Most of these early tracts were written by men who had travelled through the regions of which they wrote. Rarely is there any substantial reason for doubting the honesty of what was reported as the result of actual observation.

"What I write, is what I have proved," remarks one of the frankest of these promoters of a New World settlement in which he hoped to make his fortune, Edward Bland, Merchant.

On August 27, 1650, Bland set forth from the head of "Appamattuck River" in Virginia in search of the Falls of Blandina. His journey took him across broad stretches of "very rich Champian Land," "a pleasant Country, of temperate Ayre, and fertile Soyle."

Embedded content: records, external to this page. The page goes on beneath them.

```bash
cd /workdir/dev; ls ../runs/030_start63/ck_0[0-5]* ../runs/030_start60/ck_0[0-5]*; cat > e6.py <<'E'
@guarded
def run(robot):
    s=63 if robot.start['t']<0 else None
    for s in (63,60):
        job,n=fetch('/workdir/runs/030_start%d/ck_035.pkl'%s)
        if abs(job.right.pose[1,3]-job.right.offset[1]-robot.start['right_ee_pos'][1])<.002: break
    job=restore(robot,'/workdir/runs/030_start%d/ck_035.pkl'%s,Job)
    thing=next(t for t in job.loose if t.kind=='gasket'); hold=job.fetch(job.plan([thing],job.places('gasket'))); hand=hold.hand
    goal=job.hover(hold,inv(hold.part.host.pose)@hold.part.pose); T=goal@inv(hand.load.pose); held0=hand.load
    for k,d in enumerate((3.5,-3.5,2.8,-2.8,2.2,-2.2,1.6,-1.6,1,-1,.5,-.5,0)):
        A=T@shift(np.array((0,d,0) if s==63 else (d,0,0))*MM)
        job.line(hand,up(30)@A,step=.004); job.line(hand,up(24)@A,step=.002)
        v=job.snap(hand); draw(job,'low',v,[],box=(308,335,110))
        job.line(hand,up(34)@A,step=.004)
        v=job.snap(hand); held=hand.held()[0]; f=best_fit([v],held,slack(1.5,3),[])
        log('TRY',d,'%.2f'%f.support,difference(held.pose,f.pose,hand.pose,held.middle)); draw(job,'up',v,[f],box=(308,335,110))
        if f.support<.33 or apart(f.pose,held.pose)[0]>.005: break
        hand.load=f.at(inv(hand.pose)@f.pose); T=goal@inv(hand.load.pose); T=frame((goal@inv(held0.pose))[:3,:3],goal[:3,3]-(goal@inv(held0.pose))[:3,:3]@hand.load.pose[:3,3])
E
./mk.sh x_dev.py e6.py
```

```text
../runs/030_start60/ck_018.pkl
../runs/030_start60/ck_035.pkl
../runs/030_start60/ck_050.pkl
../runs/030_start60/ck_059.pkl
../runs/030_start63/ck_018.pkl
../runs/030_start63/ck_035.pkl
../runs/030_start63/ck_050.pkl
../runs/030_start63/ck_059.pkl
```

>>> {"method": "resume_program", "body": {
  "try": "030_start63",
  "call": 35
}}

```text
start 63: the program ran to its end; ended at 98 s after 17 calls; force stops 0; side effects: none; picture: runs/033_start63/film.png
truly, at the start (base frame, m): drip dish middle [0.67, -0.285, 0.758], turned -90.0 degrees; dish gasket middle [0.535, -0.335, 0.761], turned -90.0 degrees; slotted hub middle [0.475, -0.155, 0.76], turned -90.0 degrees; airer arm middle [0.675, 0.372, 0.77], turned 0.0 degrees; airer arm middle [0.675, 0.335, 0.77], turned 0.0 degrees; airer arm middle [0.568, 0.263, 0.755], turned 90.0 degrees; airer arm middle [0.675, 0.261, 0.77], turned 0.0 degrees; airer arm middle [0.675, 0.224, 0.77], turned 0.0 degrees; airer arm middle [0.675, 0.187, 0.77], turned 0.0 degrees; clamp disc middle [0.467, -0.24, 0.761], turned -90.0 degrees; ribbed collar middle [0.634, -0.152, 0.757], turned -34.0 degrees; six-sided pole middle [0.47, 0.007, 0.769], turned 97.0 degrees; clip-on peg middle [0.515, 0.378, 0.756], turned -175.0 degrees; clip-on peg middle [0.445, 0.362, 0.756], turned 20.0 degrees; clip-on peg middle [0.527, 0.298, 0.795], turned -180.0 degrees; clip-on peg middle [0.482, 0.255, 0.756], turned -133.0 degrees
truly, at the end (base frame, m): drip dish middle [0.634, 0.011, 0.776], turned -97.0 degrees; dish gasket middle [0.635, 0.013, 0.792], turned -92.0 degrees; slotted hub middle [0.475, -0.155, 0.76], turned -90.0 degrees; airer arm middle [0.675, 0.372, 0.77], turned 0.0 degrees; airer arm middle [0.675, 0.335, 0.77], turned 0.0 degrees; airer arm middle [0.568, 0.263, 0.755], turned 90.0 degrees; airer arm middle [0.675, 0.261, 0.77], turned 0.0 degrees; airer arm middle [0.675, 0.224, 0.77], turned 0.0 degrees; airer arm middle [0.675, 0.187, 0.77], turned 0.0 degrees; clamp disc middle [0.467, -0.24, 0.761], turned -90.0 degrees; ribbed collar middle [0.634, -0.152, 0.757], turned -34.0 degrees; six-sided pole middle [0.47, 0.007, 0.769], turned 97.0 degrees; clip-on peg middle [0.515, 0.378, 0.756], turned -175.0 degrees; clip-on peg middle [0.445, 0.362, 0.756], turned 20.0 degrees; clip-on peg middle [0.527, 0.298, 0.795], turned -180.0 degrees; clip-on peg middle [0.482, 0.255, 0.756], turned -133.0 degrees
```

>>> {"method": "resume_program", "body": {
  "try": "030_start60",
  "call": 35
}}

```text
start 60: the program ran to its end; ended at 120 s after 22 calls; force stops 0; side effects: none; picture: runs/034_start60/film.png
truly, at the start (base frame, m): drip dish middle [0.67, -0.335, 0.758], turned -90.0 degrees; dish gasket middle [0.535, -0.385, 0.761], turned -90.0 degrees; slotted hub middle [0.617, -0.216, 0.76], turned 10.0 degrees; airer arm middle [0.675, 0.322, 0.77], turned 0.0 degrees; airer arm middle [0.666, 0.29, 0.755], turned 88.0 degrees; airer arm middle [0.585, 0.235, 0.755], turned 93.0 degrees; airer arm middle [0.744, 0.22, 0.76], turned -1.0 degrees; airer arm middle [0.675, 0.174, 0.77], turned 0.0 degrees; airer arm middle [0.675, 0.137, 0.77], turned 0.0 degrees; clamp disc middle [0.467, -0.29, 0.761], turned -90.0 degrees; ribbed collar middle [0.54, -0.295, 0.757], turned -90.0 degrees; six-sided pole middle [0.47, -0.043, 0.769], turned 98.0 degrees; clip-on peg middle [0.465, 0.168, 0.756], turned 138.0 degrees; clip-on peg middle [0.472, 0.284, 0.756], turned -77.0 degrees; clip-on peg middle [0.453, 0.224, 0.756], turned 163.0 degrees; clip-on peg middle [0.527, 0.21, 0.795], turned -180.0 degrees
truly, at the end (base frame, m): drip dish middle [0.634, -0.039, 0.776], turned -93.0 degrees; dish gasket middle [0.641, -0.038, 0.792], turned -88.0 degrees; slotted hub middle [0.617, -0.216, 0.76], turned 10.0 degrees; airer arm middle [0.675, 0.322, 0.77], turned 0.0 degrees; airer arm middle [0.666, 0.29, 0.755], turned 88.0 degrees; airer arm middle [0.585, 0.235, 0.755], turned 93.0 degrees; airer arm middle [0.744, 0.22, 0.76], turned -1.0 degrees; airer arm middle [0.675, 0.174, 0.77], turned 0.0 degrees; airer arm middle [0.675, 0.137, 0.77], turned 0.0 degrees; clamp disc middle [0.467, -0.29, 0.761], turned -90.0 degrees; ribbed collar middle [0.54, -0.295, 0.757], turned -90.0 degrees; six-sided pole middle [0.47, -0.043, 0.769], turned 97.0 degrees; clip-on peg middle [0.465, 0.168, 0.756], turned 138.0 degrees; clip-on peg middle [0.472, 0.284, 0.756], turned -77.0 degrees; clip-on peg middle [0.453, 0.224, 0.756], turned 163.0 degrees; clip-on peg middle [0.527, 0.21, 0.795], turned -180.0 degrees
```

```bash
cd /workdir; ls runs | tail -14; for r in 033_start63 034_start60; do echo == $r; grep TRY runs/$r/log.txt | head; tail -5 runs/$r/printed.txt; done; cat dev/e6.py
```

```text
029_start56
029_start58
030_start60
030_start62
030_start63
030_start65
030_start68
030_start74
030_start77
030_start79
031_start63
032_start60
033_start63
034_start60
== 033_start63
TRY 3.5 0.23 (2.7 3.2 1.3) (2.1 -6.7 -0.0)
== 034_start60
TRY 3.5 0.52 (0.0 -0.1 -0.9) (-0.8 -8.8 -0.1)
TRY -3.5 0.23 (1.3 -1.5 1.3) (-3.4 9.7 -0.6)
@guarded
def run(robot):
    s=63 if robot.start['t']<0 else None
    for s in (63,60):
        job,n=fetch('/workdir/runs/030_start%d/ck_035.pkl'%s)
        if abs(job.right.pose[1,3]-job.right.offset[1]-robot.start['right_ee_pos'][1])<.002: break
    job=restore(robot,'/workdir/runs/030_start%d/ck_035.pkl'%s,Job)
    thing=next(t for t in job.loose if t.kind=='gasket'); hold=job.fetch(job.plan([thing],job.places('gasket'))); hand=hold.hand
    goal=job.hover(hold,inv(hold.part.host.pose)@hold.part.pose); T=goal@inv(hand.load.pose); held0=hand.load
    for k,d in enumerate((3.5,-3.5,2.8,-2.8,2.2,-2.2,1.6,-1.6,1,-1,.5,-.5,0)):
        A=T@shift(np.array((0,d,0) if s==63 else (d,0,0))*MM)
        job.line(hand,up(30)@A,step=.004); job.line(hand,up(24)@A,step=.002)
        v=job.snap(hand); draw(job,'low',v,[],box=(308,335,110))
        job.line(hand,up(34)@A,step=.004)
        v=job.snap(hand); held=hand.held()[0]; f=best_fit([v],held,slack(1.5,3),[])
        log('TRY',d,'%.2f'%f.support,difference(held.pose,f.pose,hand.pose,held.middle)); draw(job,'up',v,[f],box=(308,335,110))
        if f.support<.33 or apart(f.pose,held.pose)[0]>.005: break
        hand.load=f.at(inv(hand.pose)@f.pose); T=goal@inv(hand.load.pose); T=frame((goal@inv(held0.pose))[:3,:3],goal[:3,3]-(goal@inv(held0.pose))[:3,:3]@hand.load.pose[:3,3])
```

The beauty of the country, the heaps of bones which led the native guides to relate tales of valorous deeds, and the preservation of the party through "information our Guide told us he had from a woman that was his Sweet-heart," offered opportunities that a later-day reader wishes might have been improved with some of the appreciation of literary possibilities which a Frenchman could hardly have neglected.

Bland's narrative goes steadily forward toward the goal and home again, without digression for any merely entertaining purpose from each day's march and the nightly watch against surprise.